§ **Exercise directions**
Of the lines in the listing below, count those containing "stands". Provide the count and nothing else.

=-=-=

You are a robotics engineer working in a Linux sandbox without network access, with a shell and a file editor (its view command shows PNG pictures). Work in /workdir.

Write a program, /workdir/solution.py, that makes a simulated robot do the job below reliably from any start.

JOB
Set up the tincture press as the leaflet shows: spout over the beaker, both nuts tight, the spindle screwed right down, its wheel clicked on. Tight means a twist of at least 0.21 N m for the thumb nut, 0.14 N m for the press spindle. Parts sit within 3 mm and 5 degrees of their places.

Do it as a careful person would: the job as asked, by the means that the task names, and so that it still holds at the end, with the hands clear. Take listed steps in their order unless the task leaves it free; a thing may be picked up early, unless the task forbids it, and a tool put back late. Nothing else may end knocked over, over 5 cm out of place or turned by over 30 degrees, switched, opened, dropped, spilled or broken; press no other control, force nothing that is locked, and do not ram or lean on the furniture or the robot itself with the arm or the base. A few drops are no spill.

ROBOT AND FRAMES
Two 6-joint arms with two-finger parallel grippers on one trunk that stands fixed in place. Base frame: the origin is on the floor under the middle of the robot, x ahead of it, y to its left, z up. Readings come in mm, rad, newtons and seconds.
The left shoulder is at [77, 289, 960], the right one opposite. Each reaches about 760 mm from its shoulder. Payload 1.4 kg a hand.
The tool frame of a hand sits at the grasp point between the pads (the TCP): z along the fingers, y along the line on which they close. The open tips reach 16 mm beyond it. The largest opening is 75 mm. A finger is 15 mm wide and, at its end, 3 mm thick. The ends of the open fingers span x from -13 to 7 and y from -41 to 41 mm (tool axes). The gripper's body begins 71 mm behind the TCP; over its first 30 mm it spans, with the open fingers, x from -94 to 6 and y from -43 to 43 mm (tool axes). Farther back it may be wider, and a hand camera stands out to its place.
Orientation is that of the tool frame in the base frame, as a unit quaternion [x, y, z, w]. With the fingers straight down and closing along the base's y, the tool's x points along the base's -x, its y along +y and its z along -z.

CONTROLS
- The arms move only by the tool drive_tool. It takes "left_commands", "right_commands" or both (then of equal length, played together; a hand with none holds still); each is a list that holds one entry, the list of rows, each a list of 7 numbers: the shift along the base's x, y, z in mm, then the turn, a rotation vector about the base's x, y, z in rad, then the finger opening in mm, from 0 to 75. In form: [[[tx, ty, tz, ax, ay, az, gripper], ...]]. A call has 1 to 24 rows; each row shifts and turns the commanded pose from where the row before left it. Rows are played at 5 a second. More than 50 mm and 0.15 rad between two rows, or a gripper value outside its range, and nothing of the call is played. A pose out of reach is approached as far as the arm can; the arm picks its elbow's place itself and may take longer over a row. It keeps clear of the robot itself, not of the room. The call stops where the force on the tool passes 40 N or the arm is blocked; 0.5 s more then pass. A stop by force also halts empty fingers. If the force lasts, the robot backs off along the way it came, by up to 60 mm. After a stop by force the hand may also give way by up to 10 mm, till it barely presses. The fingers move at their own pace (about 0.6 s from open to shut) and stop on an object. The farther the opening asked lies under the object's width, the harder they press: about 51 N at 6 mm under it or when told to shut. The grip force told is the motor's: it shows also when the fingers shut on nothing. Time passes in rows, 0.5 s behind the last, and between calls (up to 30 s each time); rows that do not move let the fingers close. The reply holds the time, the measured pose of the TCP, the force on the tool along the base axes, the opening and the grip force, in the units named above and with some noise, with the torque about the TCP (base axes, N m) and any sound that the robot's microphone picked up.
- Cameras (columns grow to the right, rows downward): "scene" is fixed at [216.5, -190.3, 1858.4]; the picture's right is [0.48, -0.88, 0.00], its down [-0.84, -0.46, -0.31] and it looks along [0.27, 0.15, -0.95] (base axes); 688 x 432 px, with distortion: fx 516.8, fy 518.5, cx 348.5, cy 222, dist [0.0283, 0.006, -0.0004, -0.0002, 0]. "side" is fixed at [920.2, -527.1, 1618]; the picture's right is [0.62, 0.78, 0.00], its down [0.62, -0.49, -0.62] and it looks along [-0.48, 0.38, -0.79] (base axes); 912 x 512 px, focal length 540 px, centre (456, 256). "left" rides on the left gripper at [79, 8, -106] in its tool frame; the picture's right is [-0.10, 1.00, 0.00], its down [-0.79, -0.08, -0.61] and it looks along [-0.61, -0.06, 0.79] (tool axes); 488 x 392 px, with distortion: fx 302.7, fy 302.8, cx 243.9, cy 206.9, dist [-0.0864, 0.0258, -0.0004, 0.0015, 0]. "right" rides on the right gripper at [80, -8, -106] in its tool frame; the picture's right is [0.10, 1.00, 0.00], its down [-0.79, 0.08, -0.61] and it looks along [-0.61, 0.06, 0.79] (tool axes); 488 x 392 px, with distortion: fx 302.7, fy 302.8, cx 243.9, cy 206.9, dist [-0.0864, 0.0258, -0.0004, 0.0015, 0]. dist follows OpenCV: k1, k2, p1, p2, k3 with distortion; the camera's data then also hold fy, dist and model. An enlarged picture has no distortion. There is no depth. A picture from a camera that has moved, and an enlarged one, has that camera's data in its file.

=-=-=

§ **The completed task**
2